The author begins the article with this:



He then goes on to talk about employees, not women or men or other gender presentations. He's talking about all employees, not just the female kind.

He says that many managers are passionate that their employees should determine their own schedule, but 32% of employees say they never want to return to working in the office, while 21% say they never want to spend another day working from home. He says that allowing the employees to choose their own work from home schedules raises two concerns: the difficulty of managing a hybrid team and people feeling excluded, and the risk to diversity. It is only then that the author makes any sort of distinction between male and female employees, saying that "among college graduates with young children women want to work from home full-time almost 50% more than men." And then he goes right back to talking about employees in general.

He presents a hypothetical in which "ingle young men could all choose to come into the office five days a week and rocket up the firm, while employees with young children, particularly women, who choose to WFH for several days each week are held back". Note that he says "particularly" women, not exclusively women. He calls it a diversity loss and a legal time bomb for companies. He says that for these reasons he has started advising firms that managers should decide which days their team should WFH.



He said nothing of the sort. That's just you adding your own spin to a pretty straightforward discussion of teamwork and basic management of employees.

I was able to work from home for the first time in my life starting in 2020, due to the change in culture brought about by COVID. It was wonderful. Now the diversicrats think employers should go back to removing some of that freedom and autonomy because women make different decisions to men, and those decisions must be corrected.

Ah, so this is all about you wanting to work from home too much.

Got it.


It's amazing how you pretty much repeat what Metaphor has said, adding some detail (which is in the link anyway), and then seem to think it contradicts Metaphor's claim.


What do you think Metaphor was claiming prior to my post?

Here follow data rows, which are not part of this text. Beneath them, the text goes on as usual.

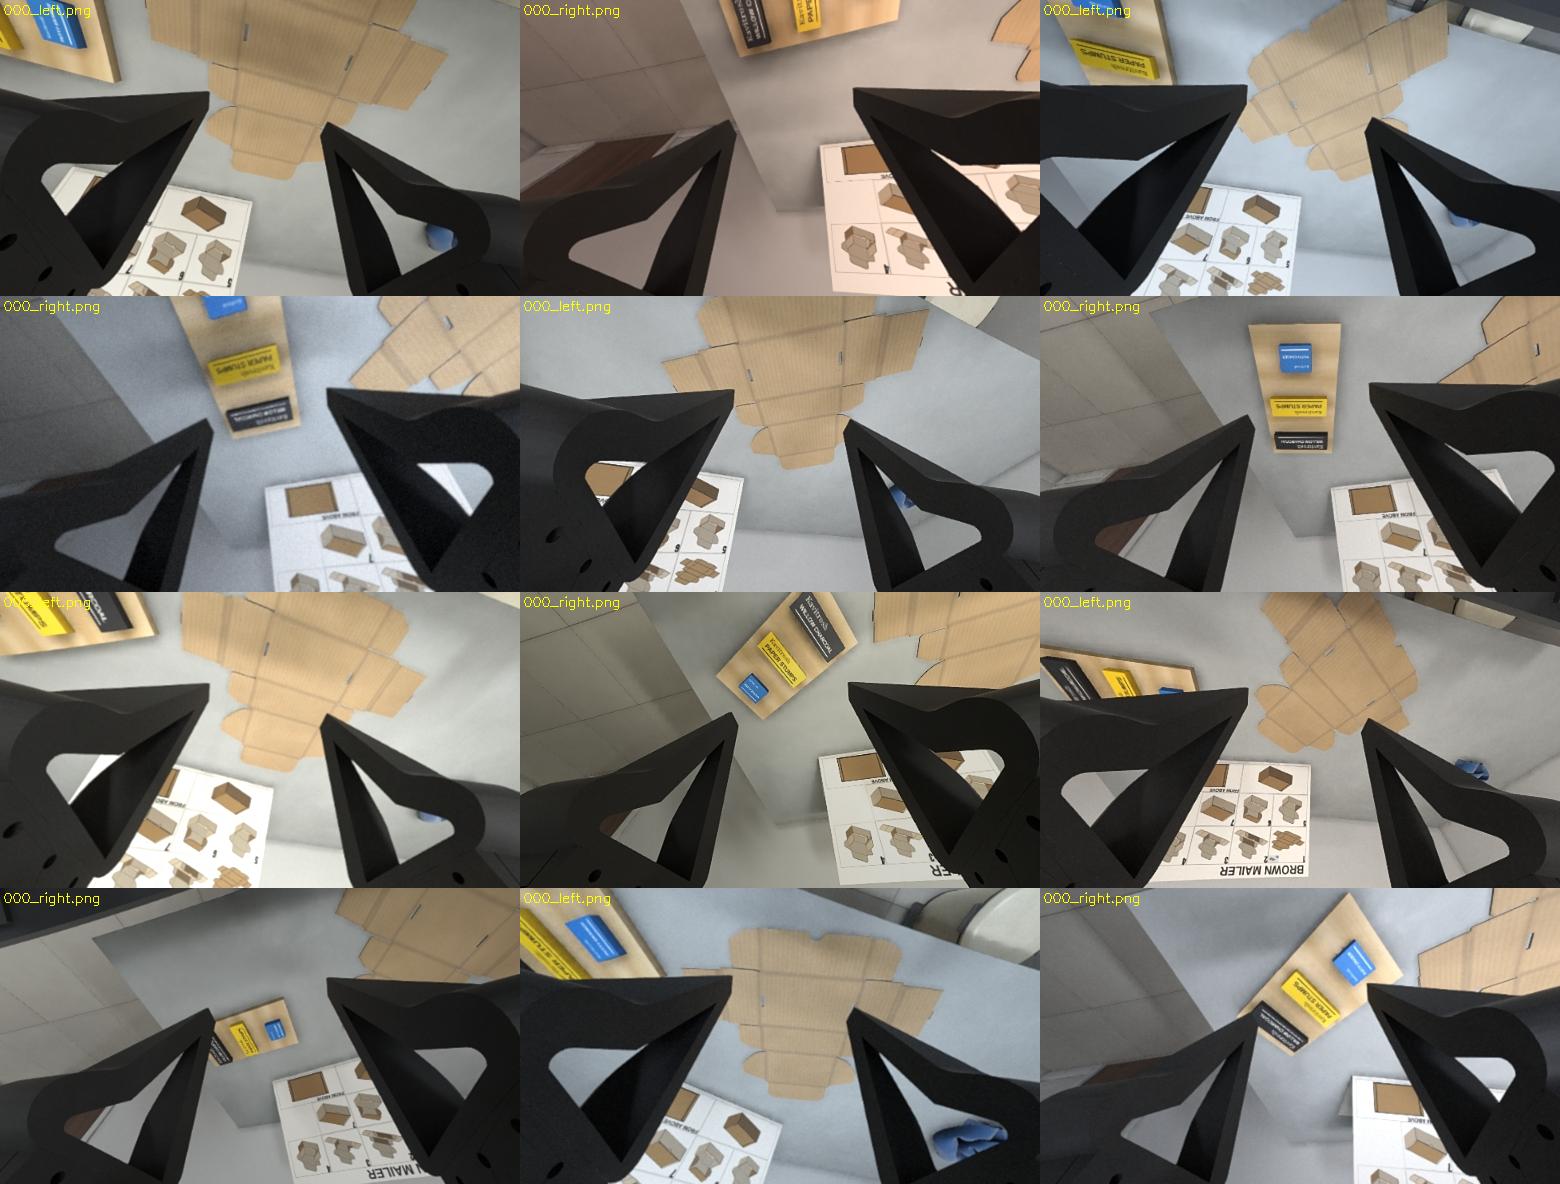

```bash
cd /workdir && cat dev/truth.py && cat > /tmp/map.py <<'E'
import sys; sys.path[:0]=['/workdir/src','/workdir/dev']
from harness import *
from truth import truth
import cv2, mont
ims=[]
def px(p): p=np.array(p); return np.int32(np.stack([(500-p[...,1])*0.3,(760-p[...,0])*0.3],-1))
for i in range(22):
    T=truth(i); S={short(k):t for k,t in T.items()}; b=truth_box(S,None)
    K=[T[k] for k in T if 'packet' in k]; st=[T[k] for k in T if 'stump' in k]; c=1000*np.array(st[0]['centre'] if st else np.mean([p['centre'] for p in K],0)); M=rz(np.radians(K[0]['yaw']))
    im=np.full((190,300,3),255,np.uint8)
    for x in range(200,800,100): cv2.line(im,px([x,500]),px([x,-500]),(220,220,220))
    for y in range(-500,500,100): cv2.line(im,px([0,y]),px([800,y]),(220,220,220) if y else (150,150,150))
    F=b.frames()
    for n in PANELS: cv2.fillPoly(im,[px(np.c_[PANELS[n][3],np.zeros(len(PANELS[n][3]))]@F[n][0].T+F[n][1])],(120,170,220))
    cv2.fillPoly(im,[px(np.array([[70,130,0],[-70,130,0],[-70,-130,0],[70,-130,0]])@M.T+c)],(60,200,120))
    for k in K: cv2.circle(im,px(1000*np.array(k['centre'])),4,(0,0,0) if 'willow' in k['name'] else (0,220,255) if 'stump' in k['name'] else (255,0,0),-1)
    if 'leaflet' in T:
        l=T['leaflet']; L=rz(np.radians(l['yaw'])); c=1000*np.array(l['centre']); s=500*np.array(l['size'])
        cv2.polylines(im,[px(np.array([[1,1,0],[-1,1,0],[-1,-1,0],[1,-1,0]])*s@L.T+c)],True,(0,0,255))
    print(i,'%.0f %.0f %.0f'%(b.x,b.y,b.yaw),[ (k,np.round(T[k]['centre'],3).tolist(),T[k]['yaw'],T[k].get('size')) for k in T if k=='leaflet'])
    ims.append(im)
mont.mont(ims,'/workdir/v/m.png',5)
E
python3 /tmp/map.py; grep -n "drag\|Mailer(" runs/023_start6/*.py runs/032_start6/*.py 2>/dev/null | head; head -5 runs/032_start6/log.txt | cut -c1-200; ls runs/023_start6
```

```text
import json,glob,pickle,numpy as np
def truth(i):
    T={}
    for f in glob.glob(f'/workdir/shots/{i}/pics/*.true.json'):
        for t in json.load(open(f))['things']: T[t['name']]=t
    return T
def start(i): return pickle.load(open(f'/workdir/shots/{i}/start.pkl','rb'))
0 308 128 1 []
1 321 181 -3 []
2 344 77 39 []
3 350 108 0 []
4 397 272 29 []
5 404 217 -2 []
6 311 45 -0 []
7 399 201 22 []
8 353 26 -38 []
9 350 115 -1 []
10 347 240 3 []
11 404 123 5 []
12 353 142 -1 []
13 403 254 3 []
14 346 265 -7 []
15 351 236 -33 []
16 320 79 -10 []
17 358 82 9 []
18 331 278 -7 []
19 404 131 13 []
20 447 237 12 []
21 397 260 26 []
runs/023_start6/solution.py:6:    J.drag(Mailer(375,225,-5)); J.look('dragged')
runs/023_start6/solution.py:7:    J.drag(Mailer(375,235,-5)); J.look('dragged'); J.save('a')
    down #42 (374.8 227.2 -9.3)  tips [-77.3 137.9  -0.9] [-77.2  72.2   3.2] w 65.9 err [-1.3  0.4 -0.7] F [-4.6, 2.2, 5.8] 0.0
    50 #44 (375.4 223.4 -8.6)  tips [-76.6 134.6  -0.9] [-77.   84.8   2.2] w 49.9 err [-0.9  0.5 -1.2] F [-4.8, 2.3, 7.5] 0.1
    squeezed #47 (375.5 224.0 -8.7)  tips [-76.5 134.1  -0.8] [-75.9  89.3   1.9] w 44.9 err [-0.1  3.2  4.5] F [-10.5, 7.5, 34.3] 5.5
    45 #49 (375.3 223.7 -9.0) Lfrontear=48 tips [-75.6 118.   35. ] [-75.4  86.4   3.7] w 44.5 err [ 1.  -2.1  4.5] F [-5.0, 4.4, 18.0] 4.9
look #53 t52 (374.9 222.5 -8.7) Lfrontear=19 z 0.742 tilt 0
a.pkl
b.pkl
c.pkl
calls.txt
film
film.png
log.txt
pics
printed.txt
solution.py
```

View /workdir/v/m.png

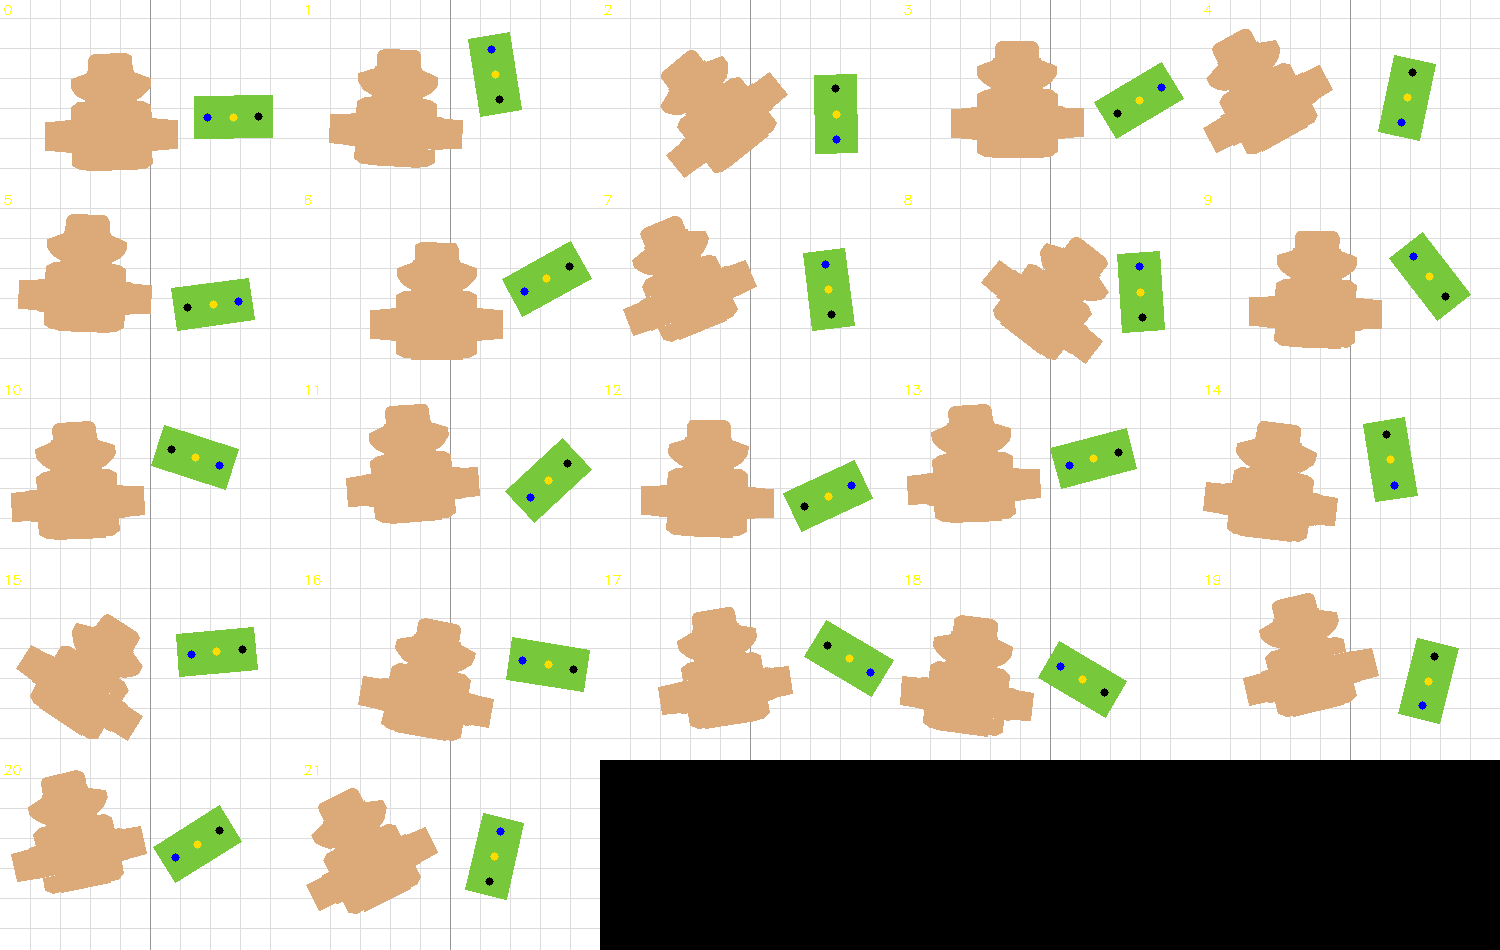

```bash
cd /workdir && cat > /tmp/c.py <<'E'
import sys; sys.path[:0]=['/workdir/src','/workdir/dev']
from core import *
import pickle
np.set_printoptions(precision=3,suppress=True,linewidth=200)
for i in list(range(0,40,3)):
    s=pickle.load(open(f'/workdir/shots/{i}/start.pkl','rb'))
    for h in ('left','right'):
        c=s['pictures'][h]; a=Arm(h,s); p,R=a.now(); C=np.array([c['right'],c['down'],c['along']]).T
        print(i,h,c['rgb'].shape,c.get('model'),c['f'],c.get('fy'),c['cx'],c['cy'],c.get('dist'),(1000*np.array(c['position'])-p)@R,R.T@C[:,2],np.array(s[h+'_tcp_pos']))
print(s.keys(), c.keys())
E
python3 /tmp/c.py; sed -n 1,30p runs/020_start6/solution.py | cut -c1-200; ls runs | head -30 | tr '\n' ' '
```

And why do you think I added that detail from the OP article?
 
Apparently, there are some posters who do not understand how a requirement may provide cover for an employee, so here is an example.

An employee wants to go into work 3 days a week but because it is volitional instead of mandatory, the partner places undue stress on that person to stay home. If the 3 days are mandatory, the employee's partner is now more accepting and helpful..

Goalposts!!

That wasn't the point here.
 
Apparently, there are some posters who do not understand how a requirement may provide cover for an employee, so here is an example.

An employee wants to go into work 3 days a week but because it is volitional instead of mandatory, the partner places undue stress on that person to stay home. If the 3 days are mandatory, the employee's partner is now more accepting and helpful..

Goalposts!!

That wasn't the point here.
Actually, it a point in the discussion in the thread. I realize it may not have been your point, but this thread is not about you.